Roasted Cauli-Mash

My first attempt ever at cauli-mash and it won’t be the last. This was so delicious + easy. I paired it with a large mushroom cap sautéed in homemade vegan bbq sauce + shredded kale/sprouts. Perfect side for ANY meal!


Serves 4

1 medium cauliflower, cut into pieces (size doesn’t matter too much here, we’ll blend later)

3 fresh garlic cloves, peeled + whole

1/2 cup vegetable stock

avocado oil

fresh parsley, chopped

fresh chives, chopped

salt + pepper

Note: I rarely measure my herbs. Feel free to use as much as you wish.

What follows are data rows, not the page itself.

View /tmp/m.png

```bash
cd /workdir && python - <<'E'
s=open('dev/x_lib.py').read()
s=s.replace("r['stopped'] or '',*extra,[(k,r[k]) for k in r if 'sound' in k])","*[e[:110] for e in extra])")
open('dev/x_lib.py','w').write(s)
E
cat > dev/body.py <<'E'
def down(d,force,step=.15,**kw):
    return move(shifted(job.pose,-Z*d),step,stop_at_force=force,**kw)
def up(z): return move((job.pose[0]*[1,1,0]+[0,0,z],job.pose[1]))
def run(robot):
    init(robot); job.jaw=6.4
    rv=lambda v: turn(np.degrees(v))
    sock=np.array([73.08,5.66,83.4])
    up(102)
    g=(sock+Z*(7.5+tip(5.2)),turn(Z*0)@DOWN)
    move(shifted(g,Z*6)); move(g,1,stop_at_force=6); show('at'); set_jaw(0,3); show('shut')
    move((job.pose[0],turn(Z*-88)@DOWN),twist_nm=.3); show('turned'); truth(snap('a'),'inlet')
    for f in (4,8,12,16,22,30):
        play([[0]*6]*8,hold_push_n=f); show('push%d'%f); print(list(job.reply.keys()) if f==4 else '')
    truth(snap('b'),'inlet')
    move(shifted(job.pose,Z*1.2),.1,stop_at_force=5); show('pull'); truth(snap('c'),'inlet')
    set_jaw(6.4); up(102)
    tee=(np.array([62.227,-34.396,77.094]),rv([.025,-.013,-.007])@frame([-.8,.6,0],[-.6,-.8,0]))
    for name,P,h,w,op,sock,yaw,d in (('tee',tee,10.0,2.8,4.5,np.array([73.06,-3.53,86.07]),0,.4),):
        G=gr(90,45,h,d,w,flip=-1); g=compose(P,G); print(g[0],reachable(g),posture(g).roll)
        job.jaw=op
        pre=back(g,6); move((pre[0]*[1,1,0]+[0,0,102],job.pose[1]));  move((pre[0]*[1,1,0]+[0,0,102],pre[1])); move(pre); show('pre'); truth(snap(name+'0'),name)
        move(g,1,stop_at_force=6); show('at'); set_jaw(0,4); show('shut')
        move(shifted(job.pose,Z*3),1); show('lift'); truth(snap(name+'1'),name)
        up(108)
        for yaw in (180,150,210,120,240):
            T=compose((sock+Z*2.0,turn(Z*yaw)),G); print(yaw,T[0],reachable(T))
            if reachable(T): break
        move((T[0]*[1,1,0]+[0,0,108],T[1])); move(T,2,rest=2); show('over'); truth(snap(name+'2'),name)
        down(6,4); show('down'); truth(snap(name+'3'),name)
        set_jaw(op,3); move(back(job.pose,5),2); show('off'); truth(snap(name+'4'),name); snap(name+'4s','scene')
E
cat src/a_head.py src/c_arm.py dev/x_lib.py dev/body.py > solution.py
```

  1. Preheat oven to 425 degrees. Add chopped cauliflower pieces and garlic cloves onto parchment lined baking sheet. Drizzle with avocado oil + sea salt. Place in oven for about 40-50 minutes. Cauliflower should be browned and soft (NOT mushy).
  2. Remove from oven and allow to cool for a few minutes.
  3. Transfer cauliflower + garlic to blender. Add fresh parsley and a splash of vegetable stock.
  4. Begin to pulse mixture until desired mash texture is achieved. Add vegetable stock as needed. Add salt + pepper to taste.
  5. Finish with chopped chives. Ta da!